Лицо пастора стало белым, как стена, а на скулах выступили багровые пятна.

— Не забывайте, что и я принадлежу к числу этих гадких, грязных людей, — тихо, но твердо произнес он, а вернее, выдавил из себя сквозь зубы.

Хорват на какое-то мгновение будто оцепенел, но, быстро оправившись от смущения, заговорил еще громче:

— А ты не забудь, что теперь принадлежишь к нам, к нашей семье. И даже если бы я был виновен в смерти этой девочки, если бы я убил ее… — Он с силой ударил себя в грудь и продолжал: — То и тогда тебе следовало бы защищать меня!

— Папа, ради бога! Что ты говоришь? — заговорила дочь. — И не кричи так громко! Люди услышат!

— Ну и пусть, пусть слушают! Кто услышит? Разве мы не одни? — И он вперил в пастора горящий негодованием взгляд.

В этот момент дверь в комнату отворилась и появившийся на пороге поденщик доложил:

— Лошади запряжены.

Хорват мгновенно успокоился и посмотрел вокруг так, будто только что очнулся от тяжелого сна. Быстро поцеловав дочь в лоб, он пожал пастору руку и вышел из комнаты.

Иштван был бледен как полотно.

— Не обращай на него внимания, Пишта, — умоляющим тоном произнесла Эва. — Папа очень вспыльчивый человек. Я это знаю… — Заметив, что жесткие складки, залегшие возле рта пастора, никак не расходятся, она продолжала: — На него не надо сердиться.
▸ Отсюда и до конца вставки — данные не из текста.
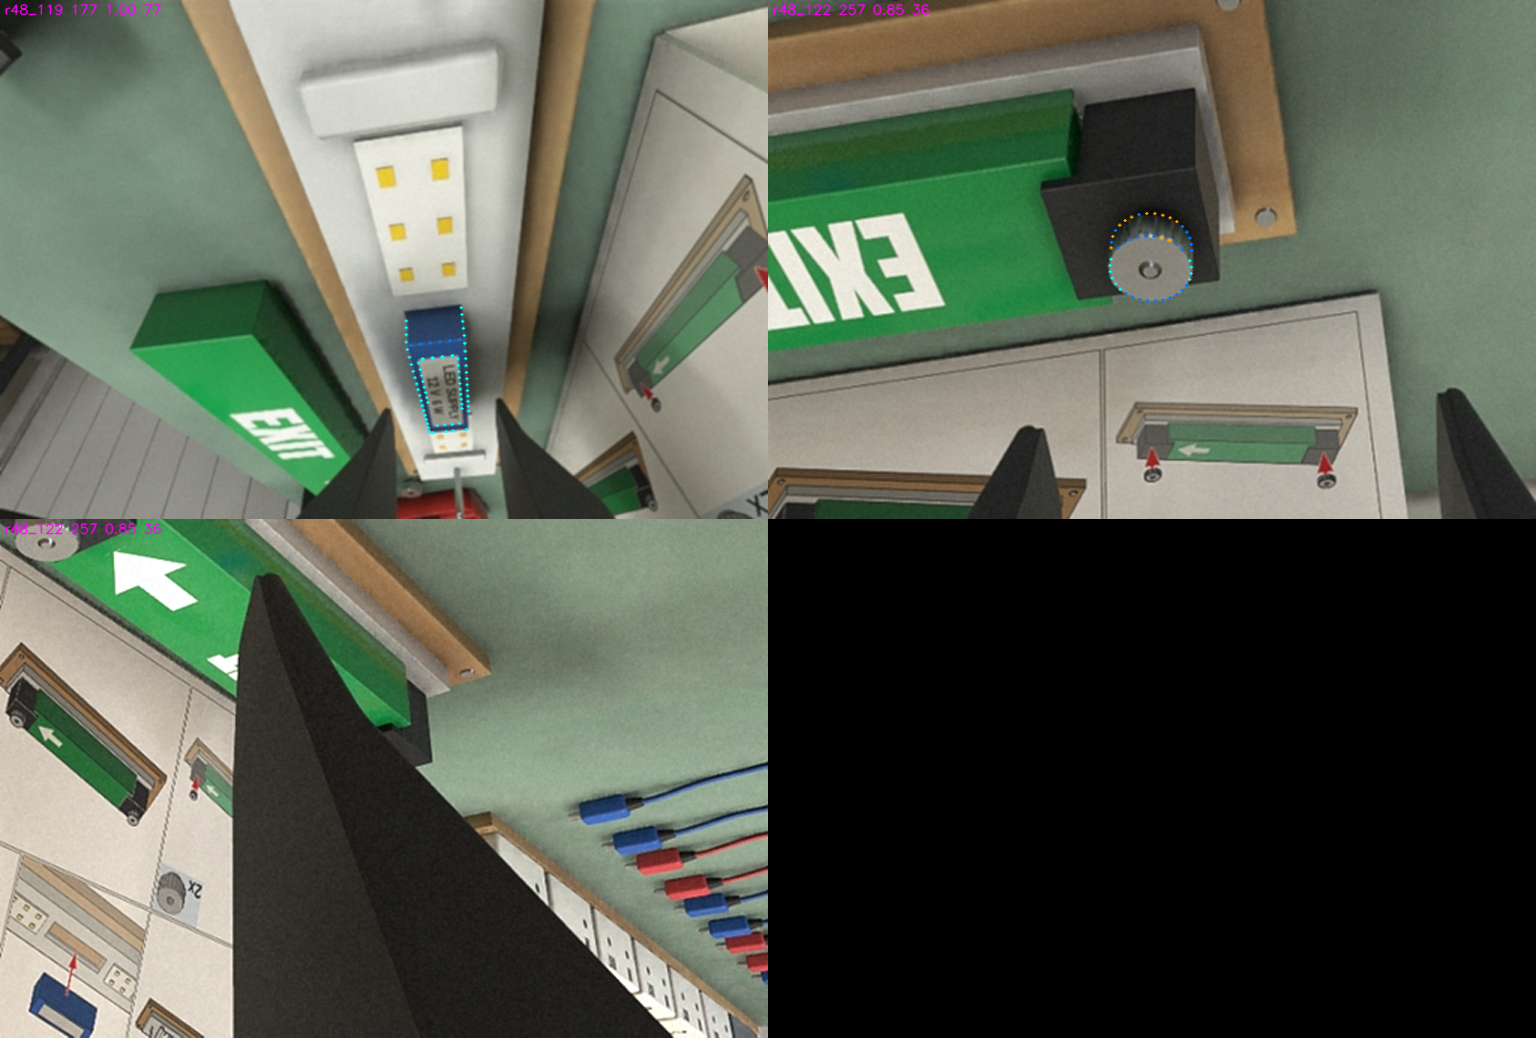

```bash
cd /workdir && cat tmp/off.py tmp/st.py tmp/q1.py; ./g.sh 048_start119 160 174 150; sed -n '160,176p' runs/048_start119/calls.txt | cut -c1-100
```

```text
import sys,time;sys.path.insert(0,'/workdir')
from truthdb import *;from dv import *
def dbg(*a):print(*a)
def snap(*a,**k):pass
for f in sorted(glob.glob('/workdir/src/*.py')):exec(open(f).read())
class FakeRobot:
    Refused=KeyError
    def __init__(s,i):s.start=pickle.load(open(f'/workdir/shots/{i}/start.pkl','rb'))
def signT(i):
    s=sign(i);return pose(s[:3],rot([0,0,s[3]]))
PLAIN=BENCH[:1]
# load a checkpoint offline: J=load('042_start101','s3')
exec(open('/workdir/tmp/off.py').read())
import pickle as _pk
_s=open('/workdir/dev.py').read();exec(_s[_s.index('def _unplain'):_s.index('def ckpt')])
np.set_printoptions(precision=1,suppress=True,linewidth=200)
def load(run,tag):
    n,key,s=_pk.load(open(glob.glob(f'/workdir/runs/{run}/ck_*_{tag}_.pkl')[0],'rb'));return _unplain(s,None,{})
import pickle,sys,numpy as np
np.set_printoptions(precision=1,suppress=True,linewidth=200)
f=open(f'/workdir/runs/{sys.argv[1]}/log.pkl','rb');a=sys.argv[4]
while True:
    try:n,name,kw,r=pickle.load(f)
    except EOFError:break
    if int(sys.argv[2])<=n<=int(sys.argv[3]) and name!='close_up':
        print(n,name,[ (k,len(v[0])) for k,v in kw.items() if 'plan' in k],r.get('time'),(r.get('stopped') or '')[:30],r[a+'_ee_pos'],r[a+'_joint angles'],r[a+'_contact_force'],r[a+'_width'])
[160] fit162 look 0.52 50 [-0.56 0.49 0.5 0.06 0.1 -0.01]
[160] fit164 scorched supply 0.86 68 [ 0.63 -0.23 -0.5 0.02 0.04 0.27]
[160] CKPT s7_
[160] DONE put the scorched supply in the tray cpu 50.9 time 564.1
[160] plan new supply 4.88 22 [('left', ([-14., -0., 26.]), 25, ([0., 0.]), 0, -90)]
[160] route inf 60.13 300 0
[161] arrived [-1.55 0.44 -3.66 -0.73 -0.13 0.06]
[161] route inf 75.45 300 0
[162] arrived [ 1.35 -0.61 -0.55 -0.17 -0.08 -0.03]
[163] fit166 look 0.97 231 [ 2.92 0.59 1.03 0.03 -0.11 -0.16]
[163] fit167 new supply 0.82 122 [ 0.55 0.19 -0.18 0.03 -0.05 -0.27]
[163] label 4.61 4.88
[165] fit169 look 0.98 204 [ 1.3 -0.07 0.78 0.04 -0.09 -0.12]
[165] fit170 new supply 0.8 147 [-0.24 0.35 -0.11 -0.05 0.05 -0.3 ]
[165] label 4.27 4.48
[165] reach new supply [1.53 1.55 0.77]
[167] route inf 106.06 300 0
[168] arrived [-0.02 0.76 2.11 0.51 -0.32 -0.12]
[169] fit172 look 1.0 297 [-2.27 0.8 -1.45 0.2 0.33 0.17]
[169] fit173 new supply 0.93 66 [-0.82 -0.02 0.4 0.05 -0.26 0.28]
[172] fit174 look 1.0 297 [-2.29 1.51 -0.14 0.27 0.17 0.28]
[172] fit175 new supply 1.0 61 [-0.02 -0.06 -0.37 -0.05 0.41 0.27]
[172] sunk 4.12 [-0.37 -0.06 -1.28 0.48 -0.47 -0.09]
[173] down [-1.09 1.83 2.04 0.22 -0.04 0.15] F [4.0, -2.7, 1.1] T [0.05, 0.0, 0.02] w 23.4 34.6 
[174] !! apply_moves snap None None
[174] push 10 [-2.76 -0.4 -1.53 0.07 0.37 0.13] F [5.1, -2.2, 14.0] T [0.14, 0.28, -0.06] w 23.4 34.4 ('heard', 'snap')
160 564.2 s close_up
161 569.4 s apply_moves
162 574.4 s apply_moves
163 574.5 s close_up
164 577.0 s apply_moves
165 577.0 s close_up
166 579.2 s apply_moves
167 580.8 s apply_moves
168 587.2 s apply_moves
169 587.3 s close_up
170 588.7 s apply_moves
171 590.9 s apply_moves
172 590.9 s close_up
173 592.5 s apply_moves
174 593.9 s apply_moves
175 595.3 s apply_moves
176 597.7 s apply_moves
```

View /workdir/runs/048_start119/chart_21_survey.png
Он очень чувствительный человек. Его любая мелочь может вывести из себя. А сейчас у него и без того полно забот. Торговые дела его сейчас идут плохо, поэтому он такой нервный. Да и этот случай очень его расстроил… Утром он вернется домой…

— Теперь уже поздно… — тихо и как-то безразлично сказал Иштван.

— Пишта, так нельзя!.. Право, нельзя! — Эва обняла его за шею и поцеловала. Она гладила его по щекам и уговаривала: — Пишта!.. Дорогой мой Пишта!.. Нельзя так!.. Пойми, нельзя!..


Как только пастор ушел от Бакошей, к ним с совком для мусора заявилась Кардошне:

— Юлиш, угольки горячие есть у вас?

— Уже нет, тетушка Мари.

— А я слышала, вы хлебы печете…

— Печь утром будем, сейчас только заквасили.

— Я уж всех соседей обегала, но ни у кого углей нет, а мне ужин готовить нужно.

— Мы можем дать вам одну спичку. У нас, кажется, еще останется на вечер.

— Если можете, дайте, ради Христа. Я вам как-нибудь отдам.

— Хорошо, тетушка Мари.

— Я никогда ни у кого в долгу не была.

— Я знаю.

— Я видела, к вам заходил господин пастор, — почти шепотом произнесла она. — Что ему от вас понадобилось?

Юлиш объяснила все по порядку.

— Ну и дела! — покачала головой любопытная старуха и, поблагодарив еще раз хозяйку за спичку, ушла…

— Ты только послушай, как дело-то обернулось, — начала рассказывать старуха дочери, вернувшись домой, — к Бакошам уже и господин пастор приходил. Интересовался историей с Розикой.

— Он, конечно, испугался, что и его впутают в эту историю?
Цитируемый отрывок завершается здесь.